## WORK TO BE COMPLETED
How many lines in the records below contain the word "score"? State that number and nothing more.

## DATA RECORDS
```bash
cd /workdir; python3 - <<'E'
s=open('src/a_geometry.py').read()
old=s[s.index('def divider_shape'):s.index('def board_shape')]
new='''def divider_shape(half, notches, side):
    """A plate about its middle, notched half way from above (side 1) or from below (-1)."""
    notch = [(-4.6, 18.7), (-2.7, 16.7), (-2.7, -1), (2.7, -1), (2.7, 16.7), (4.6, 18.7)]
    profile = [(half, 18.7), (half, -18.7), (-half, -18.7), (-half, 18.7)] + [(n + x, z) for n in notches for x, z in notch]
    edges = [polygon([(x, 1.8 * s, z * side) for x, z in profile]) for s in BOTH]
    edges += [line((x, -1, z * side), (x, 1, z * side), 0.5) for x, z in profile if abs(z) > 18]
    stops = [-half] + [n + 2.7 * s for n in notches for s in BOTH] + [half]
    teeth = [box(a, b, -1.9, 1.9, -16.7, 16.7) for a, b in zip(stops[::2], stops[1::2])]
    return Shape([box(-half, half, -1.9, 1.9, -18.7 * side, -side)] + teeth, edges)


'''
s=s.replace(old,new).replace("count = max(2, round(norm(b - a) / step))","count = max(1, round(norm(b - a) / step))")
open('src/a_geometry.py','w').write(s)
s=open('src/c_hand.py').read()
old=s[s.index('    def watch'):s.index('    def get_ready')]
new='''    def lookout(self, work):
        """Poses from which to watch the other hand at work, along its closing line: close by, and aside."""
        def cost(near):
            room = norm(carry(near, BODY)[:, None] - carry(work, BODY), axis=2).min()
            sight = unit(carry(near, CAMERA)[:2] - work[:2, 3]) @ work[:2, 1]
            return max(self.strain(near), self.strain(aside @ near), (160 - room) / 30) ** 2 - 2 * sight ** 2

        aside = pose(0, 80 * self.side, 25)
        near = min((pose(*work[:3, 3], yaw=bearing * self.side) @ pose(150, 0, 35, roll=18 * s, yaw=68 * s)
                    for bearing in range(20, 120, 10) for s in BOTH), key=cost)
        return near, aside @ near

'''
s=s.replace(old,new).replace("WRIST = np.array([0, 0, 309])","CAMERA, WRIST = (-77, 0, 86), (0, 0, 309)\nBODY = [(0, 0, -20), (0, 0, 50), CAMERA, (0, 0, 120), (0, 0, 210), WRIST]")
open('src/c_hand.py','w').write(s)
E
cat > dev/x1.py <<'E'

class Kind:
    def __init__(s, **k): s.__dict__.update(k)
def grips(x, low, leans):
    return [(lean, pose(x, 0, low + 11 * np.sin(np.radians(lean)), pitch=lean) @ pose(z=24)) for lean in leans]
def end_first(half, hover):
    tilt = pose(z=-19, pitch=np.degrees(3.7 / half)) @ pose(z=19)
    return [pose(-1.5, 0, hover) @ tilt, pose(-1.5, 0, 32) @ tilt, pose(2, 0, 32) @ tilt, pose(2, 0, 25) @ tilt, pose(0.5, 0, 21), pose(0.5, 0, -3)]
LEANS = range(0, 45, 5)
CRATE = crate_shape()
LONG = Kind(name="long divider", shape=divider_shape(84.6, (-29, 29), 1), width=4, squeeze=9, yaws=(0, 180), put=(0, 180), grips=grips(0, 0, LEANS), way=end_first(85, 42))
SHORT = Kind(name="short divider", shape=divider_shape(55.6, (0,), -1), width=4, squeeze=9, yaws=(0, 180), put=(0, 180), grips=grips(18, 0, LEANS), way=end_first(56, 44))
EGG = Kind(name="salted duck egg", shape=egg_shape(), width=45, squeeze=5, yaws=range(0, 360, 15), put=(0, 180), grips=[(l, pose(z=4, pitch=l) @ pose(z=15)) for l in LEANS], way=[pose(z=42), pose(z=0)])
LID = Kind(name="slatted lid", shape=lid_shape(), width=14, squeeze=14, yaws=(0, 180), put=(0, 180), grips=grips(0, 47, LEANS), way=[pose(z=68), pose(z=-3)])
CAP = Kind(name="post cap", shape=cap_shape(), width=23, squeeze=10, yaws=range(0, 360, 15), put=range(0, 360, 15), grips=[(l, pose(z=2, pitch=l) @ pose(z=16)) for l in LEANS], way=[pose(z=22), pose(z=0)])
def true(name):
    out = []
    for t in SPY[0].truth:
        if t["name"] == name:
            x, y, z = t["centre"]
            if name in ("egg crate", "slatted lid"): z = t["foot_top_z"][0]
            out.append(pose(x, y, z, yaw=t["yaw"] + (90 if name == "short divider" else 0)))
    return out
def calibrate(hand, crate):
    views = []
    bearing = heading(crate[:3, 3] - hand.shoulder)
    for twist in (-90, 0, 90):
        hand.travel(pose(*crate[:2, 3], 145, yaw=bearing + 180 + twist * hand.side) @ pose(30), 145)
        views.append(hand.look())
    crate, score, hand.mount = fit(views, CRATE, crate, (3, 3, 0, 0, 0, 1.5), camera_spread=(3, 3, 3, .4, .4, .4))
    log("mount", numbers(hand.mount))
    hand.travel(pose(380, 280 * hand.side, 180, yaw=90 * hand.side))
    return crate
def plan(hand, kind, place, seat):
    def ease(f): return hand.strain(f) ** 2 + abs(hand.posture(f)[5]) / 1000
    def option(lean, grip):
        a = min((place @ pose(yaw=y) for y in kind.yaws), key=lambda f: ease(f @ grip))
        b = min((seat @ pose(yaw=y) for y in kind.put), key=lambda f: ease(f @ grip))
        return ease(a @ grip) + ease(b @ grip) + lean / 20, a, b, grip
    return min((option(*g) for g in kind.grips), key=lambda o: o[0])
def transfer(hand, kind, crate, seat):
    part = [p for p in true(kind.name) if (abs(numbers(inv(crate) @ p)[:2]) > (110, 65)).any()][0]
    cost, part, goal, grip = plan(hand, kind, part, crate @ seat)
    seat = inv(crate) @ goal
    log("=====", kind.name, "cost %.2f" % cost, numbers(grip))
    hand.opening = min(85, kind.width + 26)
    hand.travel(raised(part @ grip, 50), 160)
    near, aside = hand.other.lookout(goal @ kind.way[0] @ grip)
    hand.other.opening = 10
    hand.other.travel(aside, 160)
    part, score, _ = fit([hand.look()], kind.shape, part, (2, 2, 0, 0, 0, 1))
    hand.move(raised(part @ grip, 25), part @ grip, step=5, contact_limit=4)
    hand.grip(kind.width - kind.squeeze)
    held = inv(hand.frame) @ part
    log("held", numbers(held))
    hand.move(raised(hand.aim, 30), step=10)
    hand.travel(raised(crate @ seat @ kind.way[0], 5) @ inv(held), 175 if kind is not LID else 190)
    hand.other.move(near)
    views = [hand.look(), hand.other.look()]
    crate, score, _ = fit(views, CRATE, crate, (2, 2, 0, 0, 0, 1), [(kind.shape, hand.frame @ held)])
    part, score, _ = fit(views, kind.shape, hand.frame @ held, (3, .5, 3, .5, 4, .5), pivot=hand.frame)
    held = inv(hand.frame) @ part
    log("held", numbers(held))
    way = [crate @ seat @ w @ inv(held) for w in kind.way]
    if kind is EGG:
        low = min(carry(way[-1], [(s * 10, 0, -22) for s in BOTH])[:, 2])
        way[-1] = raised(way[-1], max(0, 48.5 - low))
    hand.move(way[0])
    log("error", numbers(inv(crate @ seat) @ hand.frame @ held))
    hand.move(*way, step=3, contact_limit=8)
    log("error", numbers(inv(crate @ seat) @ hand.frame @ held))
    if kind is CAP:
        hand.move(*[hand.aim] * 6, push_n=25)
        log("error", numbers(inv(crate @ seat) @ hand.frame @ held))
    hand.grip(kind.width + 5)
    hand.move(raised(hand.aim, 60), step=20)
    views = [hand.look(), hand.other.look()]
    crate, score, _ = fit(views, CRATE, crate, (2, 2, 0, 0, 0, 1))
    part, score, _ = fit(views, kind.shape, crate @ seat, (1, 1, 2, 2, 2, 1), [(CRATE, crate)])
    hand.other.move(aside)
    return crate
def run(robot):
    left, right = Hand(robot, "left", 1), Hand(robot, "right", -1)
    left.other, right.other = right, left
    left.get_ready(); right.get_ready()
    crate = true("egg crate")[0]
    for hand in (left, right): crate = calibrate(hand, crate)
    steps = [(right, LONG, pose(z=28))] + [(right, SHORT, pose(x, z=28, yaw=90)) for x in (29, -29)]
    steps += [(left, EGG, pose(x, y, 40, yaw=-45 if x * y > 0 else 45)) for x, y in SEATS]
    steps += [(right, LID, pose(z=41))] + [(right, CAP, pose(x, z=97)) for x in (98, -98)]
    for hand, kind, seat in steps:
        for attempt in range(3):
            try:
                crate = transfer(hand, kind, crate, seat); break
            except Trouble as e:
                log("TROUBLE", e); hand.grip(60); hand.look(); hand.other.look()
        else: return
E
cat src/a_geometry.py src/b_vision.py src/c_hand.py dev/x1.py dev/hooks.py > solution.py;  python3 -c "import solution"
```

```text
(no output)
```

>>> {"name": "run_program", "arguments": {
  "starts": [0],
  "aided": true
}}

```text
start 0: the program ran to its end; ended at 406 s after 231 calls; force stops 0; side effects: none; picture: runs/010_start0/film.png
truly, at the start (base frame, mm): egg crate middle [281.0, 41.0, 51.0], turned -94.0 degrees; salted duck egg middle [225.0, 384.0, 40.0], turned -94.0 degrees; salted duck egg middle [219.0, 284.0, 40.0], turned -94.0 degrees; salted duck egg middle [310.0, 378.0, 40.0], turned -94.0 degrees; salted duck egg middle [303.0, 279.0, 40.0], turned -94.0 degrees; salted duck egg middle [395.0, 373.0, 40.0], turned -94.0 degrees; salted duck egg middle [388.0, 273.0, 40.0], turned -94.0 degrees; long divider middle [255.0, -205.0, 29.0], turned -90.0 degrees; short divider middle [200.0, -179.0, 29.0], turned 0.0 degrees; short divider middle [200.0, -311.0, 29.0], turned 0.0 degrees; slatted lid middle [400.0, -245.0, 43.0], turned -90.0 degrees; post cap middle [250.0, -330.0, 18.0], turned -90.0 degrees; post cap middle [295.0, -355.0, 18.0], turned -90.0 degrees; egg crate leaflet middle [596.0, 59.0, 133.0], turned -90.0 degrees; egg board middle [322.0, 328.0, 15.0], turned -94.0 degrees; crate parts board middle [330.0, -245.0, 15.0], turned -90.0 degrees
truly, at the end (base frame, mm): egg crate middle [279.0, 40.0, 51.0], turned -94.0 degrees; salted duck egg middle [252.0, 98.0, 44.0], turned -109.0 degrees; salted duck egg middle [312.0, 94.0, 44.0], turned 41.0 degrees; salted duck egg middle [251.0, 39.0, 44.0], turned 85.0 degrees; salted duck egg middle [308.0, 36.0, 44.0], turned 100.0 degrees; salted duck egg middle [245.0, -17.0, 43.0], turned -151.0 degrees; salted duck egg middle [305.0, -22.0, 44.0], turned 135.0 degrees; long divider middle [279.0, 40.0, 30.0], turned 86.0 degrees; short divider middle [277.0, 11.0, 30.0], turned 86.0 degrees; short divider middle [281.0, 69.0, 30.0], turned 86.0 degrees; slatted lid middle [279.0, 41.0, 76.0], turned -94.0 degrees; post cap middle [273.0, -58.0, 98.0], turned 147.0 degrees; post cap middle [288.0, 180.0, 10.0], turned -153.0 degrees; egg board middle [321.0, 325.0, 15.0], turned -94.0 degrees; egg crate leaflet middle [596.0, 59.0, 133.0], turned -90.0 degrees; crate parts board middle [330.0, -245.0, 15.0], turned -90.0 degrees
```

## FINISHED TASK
6